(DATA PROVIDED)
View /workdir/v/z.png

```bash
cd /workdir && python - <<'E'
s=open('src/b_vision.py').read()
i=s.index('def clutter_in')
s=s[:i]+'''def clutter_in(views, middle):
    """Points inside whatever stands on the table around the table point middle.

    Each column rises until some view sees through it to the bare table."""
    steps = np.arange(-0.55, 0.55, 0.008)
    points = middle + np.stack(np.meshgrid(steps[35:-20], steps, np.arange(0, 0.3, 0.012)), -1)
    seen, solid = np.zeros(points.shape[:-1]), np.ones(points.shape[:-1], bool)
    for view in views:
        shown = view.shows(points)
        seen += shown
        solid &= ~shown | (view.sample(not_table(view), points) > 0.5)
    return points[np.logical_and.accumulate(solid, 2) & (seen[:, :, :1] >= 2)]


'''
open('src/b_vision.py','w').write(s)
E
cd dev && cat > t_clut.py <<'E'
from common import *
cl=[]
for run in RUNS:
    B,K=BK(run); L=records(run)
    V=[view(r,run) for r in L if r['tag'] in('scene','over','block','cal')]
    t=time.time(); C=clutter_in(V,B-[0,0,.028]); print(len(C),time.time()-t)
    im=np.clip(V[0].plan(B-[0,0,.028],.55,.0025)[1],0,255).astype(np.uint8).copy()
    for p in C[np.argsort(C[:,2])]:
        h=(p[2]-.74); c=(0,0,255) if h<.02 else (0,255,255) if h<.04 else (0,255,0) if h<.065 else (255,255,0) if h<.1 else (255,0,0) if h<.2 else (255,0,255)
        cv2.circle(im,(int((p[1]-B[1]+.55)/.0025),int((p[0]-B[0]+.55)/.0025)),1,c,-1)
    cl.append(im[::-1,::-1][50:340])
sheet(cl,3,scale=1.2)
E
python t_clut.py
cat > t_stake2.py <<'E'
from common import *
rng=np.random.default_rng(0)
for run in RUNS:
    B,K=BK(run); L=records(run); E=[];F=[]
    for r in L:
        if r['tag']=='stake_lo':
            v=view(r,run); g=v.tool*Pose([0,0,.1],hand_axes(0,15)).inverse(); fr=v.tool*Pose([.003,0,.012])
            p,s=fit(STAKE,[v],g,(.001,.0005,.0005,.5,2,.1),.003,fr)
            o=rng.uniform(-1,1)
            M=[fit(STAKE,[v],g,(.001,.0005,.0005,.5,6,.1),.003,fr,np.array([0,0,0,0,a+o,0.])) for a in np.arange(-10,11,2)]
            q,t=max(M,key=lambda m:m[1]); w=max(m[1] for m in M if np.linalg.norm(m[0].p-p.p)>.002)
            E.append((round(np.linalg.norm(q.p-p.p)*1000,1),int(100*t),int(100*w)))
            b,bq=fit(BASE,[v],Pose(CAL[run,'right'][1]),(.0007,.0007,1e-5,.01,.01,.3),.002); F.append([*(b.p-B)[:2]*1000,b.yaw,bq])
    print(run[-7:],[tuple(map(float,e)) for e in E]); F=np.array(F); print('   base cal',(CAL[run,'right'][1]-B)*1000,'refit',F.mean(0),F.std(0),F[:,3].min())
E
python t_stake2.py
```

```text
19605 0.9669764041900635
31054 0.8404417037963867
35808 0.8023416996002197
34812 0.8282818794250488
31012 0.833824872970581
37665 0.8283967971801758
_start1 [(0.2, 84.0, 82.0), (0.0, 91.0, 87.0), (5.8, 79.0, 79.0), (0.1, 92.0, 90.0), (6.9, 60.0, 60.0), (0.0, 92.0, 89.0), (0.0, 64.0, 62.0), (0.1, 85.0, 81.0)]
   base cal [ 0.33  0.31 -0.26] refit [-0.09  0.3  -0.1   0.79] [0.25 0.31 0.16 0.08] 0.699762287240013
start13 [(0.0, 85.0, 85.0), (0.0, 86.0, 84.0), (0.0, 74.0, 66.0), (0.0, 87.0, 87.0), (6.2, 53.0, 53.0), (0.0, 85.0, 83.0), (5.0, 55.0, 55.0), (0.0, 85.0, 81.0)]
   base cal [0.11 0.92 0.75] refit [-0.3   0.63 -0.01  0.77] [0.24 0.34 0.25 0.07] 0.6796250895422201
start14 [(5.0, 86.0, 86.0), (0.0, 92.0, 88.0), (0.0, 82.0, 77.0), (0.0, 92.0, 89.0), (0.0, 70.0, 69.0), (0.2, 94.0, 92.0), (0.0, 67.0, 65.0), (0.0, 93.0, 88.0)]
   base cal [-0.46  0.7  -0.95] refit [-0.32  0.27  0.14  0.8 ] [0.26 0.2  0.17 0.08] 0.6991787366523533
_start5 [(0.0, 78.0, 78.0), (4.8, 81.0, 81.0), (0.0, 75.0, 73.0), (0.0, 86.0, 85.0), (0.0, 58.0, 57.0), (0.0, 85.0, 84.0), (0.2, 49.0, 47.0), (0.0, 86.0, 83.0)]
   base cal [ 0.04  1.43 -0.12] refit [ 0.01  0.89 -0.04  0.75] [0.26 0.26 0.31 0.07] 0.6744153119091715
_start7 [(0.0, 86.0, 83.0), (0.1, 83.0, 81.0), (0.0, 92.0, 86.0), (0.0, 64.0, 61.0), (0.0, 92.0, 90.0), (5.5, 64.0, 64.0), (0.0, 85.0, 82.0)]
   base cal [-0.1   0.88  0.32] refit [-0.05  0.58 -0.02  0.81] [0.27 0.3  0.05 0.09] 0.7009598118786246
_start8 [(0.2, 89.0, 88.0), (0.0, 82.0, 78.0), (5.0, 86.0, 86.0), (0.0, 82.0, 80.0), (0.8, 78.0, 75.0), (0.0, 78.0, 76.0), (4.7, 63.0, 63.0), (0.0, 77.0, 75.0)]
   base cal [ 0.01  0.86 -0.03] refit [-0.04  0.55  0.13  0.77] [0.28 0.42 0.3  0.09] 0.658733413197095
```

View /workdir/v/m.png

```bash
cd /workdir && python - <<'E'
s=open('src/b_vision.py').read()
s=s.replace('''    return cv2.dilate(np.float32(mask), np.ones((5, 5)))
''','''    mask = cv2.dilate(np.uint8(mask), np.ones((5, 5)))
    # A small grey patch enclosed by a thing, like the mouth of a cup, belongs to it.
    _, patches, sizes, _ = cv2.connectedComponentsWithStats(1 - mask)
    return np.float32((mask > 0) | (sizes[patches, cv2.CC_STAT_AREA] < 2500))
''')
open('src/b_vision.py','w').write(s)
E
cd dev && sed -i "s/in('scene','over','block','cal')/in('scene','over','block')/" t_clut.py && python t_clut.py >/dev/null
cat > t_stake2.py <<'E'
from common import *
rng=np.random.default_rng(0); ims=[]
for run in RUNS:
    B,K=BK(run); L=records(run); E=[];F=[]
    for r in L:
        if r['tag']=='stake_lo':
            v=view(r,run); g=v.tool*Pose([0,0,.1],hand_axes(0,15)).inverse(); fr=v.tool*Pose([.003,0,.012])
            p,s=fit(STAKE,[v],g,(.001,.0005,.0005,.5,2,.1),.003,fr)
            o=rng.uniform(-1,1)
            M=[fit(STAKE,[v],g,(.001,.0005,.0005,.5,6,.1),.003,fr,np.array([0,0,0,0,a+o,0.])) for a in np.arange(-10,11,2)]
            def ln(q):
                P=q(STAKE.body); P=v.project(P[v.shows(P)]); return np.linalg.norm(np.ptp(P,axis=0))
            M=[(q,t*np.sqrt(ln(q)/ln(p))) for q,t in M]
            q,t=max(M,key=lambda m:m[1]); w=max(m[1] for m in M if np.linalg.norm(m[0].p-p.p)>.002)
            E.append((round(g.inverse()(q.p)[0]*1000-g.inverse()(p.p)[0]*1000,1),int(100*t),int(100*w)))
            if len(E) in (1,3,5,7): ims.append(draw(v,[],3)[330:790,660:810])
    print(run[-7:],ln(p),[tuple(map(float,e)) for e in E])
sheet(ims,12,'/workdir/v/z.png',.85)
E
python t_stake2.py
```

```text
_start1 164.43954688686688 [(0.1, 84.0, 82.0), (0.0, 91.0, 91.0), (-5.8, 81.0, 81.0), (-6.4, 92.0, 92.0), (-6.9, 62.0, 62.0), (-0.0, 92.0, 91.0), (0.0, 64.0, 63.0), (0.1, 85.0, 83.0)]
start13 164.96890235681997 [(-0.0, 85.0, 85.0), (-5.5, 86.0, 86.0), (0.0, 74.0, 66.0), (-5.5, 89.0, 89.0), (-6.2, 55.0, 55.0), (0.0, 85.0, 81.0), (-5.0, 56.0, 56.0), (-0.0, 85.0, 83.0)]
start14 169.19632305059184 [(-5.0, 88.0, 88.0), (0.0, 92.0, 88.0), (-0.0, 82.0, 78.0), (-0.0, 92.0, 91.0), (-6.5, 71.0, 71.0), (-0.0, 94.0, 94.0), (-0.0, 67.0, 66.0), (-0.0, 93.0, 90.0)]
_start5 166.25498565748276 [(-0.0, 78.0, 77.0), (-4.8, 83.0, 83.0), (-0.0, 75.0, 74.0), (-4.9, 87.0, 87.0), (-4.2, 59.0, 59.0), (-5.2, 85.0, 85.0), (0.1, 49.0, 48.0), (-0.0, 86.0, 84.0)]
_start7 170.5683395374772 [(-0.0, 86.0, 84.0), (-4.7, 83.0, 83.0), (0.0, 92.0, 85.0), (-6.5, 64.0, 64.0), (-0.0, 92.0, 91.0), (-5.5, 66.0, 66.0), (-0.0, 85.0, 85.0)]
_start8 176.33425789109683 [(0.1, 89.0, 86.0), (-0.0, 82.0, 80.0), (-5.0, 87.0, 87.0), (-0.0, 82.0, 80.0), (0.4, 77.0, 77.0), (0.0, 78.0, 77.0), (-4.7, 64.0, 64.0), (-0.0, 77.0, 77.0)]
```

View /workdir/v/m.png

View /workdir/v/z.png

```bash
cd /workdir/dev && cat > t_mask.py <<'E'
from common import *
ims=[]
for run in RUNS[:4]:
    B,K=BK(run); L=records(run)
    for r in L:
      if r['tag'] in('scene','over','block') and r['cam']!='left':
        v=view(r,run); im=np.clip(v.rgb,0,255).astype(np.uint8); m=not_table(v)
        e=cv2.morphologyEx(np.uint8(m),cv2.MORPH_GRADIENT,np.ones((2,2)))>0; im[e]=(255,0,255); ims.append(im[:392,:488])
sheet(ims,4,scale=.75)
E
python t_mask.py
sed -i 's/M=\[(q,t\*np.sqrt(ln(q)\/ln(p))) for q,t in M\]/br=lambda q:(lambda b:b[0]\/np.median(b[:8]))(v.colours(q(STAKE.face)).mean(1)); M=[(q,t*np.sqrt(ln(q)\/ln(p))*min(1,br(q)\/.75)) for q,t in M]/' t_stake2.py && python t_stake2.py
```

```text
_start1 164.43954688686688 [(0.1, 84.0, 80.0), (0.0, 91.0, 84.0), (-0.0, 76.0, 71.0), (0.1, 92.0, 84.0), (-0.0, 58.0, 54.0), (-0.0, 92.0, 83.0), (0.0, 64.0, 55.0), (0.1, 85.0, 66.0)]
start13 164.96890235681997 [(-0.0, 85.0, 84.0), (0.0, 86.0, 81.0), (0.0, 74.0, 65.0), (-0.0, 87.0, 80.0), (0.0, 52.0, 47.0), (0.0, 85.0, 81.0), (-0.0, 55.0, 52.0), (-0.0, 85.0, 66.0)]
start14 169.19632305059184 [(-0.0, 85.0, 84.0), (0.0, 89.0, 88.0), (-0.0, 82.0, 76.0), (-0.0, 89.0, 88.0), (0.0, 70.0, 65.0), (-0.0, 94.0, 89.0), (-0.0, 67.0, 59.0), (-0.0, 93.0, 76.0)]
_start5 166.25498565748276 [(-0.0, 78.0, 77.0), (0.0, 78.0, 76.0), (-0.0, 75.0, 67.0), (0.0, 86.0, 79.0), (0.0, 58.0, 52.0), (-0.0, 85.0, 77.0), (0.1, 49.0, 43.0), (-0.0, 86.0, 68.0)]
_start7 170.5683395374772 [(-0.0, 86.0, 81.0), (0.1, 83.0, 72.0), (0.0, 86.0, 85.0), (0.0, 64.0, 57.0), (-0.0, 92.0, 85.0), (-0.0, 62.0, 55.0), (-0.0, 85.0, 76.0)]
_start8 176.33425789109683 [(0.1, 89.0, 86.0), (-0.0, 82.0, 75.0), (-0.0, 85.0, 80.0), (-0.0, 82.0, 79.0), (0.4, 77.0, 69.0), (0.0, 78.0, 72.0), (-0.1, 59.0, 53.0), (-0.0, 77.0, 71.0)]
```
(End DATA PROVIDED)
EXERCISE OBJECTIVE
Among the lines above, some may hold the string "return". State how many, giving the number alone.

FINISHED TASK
4